Renewable-energy valuations in South East Europe are becoming more sophisticated. A few years ago, many investors looked mainly at installed capacity, resource quality and tariff support. Today, buyers are asking harder questions: Is the project grid-secured? Is revenue contracted? Is there curtailment risk? Can storage be added? Is the asset merchant-exposed? Is the local balancing market mature?
The result is a wide valuation spread between speculative development projects and operating platforms.
Recent transactions provide useful benchmarks.

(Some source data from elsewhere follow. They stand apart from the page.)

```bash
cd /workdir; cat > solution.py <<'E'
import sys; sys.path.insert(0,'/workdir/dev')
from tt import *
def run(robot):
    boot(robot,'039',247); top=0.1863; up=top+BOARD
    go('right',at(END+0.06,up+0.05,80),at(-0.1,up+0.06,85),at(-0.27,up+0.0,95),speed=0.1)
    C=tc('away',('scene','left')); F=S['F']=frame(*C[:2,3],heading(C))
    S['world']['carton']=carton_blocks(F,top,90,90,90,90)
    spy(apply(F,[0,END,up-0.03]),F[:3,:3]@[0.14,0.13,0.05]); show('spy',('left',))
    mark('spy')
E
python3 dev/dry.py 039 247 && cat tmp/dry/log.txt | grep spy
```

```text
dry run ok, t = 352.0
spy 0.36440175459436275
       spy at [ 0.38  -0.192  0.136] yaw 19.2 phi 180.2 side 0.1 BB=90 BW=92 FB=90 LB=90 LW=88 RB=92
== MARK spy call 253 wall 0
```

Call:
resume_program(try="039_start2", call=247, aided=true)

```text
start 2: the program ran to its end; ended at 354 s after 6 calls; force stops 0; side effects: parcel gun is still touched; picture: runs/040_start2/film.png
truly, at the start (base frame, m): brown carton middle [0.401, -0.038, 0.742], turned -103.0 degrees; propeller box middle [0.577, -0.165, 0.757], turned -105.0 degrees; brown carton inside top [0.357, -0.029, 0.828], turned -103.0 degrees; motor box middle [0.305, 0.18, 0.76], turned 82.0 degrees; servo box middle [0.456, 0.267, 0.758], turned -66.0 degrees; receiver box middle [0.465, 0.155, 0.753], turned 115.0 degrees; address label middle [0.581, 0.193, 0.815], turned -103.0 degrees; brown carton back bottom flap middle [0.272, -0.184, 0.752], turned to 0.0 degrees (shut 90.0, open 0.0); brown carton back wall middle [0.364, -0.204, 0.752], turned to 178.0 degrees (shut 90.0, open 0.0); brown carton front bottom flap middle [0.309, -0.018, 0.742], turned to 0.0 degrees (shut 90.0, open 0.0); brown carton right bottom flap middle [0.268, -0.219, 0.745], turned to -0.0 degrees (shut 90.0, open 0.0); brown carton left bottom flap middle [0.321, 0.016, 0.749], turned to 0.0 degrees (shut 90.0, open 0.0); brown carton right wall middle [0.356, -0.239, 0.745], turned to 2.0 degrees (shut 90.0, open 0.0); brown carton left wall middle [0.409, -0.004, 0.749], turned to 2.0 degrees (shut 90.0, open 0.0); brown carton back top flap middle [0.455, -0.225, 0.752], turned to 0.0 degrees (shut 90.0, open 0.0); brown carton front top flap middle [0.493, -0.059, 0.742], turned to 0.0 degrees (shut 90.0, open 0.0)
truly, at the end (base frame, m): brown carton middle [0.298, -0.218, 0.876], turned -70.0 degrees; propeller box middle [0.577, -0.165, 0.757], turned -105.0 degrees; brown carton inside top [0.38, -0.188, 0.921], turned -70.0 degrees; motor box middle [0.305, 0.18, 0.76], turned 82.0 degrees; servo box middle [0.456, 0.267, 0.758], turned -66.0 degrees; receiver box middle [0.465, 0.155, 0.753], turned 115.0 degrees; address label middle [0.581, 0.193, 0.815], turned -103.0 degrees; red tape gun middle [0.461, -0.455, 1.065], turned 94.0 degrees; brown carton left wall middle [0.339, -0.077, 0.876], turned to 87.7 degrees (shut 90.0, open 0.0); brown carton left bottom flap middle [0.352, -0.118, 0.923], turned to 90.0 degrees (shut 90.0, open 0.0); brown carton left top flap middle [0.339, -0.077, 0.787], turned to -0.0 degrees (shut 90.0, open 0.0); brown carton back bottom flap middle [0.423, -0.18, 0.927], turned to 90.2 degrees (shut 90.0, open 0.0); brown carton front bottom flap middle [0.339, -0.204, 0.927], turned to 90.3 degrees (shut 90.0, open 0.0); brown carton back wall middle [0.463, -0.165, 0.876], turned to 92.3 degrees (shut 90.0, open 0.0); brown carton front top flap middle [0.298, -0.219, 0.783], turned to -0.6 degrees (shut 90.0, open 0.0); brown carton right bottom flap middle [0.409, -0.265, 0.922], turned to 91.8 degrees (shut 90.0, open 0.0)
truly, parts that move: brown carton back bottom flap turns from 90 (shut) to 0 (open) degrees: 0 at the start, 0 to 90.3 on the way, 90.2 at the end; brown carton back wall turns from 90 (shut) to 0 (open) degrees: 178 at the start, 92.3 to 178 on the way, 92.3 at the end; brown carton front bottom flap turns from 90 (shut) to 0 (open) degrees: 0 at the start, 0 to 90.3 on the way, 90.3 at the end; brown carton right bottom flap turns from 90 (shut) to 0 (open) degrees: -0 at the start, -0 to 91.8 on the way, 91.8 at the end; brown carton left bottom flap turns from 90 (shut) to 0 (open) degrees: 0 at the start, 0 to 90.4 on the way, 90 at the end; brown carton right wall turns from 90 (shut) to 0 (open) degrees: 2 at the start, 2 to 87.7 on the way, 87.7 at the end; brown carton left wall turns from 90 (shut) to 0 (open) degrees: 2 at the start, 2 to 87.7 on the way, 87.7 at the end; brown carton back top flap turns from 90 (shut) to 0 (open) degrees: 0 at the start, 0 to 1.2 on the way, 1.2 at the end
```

TotalEnergies’ sale of 50% of a 424 MW operating wind and solar portfolio in Greece valued the full portfolio at €508 million, equivalent to around €1.2 million per installed MW. TotalEnergies retained 50% and continued to operate the assets.
EDPR’s sale of a 150 MW operating wind portfolio in Greece to Principia is another benchmark. The portfolio comprised four operating wind farms with an average asset life of about 1.5 years and 20-year Contracts for Difference. The reported enterprise value was around €200 million, implying roughly €1.3 million per MW.
PPC’s Evryo acquisition in Romania offers a larger operating-portfolio reference. PPC acquired 629 MW of operating renewables, mainly onshore wind, plus about 145 MW of pipeline assets. The transaction had an enterprise value of approximately €700 million and was expected to add about €100 million of annual EBITDA.
These deals suggest that operating contracted wind and solar portfolios in stronger SEE markets can clear around €1.1 million to €1.3 million per MW, depending on technology, revenue structure, asset age, market, financing and operating risk.
But that range should not be applied mechanically.
Masdar’s TERNA Energy transaction shows why. TERNA Energy had around 1.2 GW of operating capacity, but the enterprise value was around €3.2 billion. On a simple operating MW basis, that looks much higher than asset-level comparables. But it is not a pure MW comp. The buyer was paying for a strategic platform, development pipeline, market position, management team and pumped-hydro optionality.
That distinction is crucial. Asset transactions and platform transactions are not the same market.
An operating wind farm with a fixed revenue contract is priced like infrastructure. A development platform with a pipeline, team and grid rights is priced partly like a growth company. A strategic platform in a consolidating region may command a control premium.
For solar, valuation is becoming more complex. The PPC–Metlen framework agreement covers up to 2 GW of solar projects across Italy, Romania, Bulgaria and Croatia, with a transaction value estimated at up to €2 billion. That suggests around €1 million per MW, but the structure is a development-and-construction framework rather than a clean operating-asset sale.
The key lesson is that buyers are no longer paying for capacity alone. They are paying for de-risking.
A renewable project in SEE is worth more when it has secured grid connection, land rights, permits, bankable EPC terms, predictable offtake, low curtailment risk and credible construction schedule. It is worth less when it has only early-stage permits, unclear grid access or merchant exposure in a solar-heavy zone.
Revenue structure is especially important. Projects backed by CfDs, feed-in tariffs or strong corporate PPAs usually command better financing terms and higher valuation confidence. Romania’s CfD scheme, for example, has awarded 4.2 GW of solar and wind capacity across two auctions, exceeding the country’s 3.5 GW target under its Recovery and Resilience Plan.
Merchant exposure is not automatically negative, but it is now more nuanced. In high-volatility markets, merchant projects can capture upside. But standalone solar exposed to midday prices faces capture-price pressure as solar penetration rises. A merchant solar asset without storage or flexible offtake is therefore not the same risk as a merchant wind asset or a hybrid asset.
Storage optionality is likely to become a valuation differentiator. Bulgaria’s approval of subsidies for 82 standalone battery projects totaling about 9.71 GWh shows how quickly storage is becoming part of the regional investment map. A solar site with spare grid capacity for batteries may soon trade at a premium to an otherwise similar site without that option.
The practical valuation map for SEE looks like this:
Operating contracted wind and solar portfolios sit at the top of the asset-value range. Strategic platforms can trade far above simple MW multiples. Ready-to-build projects are valuable only if grid and permits are real. Early-stage pipelines are discounted. Merchant-only solar is becoming more difficult to underwrite unless storage, offtake or trading strategy is credible.
The shorthand is clear: MWs are cheap when they are theoretical and expensive when they are deliverable.
That is the new valuation logic in South East Europe.